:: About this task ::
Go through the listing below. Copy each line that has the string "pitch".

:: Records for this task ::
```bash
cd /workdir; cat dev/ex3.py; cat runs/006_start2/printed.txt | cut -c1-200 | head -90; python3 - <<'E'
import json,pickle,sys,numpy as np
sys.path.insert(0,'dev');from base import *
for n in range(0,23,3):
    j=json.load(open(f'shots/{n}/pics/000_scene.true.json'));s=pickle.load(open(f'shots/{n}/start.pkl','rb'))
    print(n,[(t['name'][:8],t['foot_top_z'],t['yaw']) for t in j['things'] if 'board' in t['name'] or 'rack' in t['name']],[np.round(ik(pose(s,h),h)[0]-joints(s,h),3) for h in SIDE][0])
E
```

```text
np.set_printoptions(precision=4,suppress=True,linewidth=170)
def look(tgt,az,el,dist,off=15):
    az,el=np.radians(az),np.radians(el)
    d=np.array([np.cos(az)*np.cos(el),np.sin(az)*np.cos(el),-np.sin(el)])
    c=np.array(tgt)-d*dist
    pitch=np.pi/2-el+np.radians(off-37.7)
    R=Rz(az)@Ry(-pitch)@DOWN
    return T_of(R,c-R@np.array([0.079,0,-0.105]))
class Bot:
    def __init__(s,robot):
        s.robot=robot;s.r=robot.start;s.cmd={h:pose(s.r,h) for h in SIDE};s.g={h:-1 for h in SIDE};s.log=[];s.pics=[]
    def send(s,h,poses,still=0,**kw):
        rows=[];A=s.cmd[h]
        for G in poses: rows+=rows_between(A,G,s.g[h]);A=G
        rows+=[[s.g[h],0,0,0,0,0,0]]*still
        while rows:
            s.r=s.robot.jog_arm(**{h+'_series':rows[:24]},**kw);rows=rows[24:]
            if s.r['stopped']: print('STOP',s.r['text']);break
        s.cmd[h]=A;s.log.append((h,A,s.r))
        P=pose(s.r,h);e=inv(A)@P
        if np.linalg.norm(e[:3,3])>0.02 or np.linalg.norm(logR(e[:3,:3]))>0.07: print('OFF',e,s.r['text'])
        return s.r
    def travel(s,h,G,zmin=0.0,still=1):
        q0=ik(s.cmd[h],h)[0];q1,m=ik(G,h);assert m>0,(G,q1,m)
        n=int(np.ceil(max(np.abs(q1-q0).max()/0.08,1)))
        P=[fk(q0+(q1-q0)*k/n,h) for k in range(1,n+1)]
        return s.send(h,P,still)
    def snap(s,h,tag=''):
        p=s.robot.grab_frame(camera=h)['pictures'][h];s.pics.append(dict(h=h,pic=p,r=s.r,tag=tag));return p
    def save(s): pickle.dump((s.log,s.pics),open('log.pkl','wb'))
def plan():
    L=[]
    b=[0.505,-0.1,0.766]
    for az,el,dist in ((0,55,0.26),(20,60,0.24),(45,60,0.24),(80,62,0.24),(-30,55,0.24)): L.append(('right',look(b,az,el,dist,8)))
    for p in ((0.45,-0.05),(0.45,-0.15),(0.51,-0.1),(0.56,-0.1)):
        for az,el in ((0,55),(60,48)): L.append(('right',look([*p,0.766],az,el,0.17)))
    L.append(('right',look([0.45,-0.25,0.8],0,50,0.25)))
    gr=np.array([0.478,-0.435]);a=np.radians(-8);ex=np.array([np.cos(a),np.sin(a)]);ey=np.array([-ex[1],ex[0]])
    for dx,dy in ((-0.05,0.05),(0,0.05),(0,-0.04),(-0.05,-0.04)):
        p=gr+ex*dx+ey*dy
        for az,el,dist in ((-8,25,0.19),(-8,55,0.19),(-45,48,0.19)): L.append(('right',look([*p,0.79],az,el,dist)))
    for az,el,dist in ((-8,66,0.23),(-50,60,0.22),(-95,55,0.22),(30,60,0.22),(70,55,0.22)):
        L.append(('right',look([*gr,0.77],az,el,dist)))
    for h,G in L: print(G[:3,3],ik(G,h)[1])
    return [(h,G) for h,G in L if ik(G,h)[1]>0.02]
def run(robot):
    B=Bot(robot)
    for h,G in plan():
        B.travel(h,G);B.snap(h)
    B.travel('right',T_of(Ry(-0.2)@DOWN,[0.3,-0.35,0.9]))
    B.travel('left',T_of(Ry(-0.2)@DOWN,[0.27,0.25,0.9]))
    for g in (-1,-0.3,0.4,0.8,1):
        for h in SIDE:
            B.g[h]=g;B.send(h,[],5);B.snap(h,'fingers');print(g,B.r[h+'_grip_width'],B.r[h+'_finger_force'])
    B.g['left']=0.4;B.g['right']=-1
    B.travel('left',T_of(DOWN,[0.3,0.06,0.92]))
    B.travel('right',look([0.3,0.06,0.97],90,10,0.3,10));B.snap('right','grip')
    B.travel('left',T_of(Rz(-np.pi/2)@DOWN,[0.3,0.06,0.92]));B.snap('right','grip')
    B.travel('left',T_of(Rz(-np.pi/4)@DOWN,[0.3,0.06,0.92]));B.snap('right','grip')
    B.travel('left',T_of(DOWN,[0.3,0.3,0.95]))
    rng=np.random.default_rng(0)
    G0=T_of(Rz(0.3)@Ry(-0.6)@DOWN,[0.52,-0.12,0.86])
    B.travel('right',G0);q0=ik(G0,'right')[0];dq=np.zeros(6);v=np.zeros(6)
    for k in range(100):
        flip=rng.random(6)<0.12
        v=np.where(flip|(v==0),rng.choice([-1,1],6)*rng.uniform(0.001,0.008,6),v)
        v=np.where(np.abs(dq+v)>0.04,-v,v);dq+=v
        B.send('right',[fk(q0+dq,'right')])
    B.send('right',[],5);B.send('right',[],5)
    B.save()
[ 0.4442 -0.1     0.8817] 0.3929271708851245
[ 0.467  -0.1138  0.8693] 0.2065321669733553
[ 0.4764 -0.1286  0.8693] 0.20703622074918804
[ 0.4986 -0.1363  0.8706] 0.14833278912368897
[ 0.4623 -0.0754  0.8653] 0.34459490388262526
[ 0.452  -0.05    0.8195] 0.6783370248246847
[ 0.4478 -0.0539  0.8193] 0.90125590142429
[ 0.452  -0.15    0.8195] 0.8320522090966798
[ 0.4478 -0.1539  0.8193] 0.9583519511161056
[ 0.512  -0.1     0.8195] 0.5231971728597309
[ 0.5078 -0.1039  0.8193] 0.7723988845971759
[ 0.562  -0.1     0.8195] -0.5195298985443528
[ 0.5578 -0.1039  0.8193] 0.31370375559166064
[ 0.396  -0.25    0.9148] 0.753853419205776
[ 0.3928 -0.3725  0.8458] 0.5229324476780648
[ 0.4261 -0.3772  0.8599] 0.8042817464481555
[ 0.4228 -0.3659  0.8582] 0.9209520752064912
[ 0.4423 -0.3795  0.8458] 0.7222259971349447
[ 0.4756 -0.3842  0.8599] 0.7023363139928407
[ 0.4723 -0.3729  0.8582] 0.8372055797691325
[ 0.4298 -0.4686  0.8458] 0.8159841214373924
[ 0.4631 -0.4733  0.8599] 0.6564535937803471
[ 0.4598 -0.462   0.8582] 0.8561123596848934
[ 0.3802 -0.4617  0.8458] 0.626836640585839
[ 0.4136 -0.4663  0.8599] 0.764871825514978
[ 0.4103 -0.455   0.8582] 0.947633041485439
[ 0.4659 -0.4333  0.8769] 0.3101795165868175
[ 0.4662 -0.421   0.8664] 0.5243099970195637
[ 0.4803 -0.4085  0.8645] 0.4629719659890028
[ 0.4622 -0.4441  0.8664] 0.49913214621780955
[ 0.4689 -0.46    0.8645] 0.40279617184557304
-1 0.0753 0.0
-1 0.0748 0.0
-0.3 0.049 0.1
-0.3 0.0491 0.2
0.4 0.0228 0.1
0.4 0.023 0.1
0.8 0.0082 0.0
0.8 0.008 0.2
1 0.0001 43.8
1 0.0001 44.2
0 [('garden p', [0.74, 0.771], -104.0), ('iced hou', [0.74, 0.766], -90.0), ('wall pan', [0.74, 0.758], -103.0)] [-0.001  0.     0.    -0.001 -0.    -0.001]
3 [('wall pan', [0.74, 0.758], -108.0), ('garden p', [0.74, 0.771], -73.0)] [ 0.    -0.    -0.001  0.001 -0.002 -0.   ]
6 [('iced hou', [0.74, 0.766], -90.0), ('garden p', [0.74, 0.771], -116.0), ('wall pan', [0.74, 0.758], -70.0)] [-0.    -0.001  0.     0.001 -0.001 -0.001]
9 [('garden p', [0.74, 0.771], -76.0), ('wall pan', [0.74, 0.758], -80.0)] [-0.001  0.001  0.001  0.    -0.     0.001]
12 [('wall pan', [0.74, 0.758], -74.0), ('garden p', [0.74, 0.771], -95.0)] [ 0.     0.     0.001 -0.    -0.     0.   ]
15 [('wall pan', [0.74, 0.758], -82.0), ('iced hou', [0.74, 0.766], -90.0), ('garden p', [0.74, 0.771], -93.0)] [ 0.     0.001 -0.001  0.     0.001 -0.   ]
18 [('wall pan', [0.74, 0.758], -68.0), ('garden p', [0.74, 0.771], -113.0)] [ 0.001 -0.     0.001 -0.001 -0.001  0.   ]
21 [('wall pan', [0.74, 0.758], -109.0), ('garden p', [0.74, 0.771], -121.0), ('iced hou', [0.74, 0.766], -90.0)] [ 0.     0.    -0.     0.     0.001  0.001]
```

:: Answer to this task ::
    pitch=np.pi/2-el+np.radians(off-37.7)
    R=Rz(az)@Ry(-pitch)@DOWN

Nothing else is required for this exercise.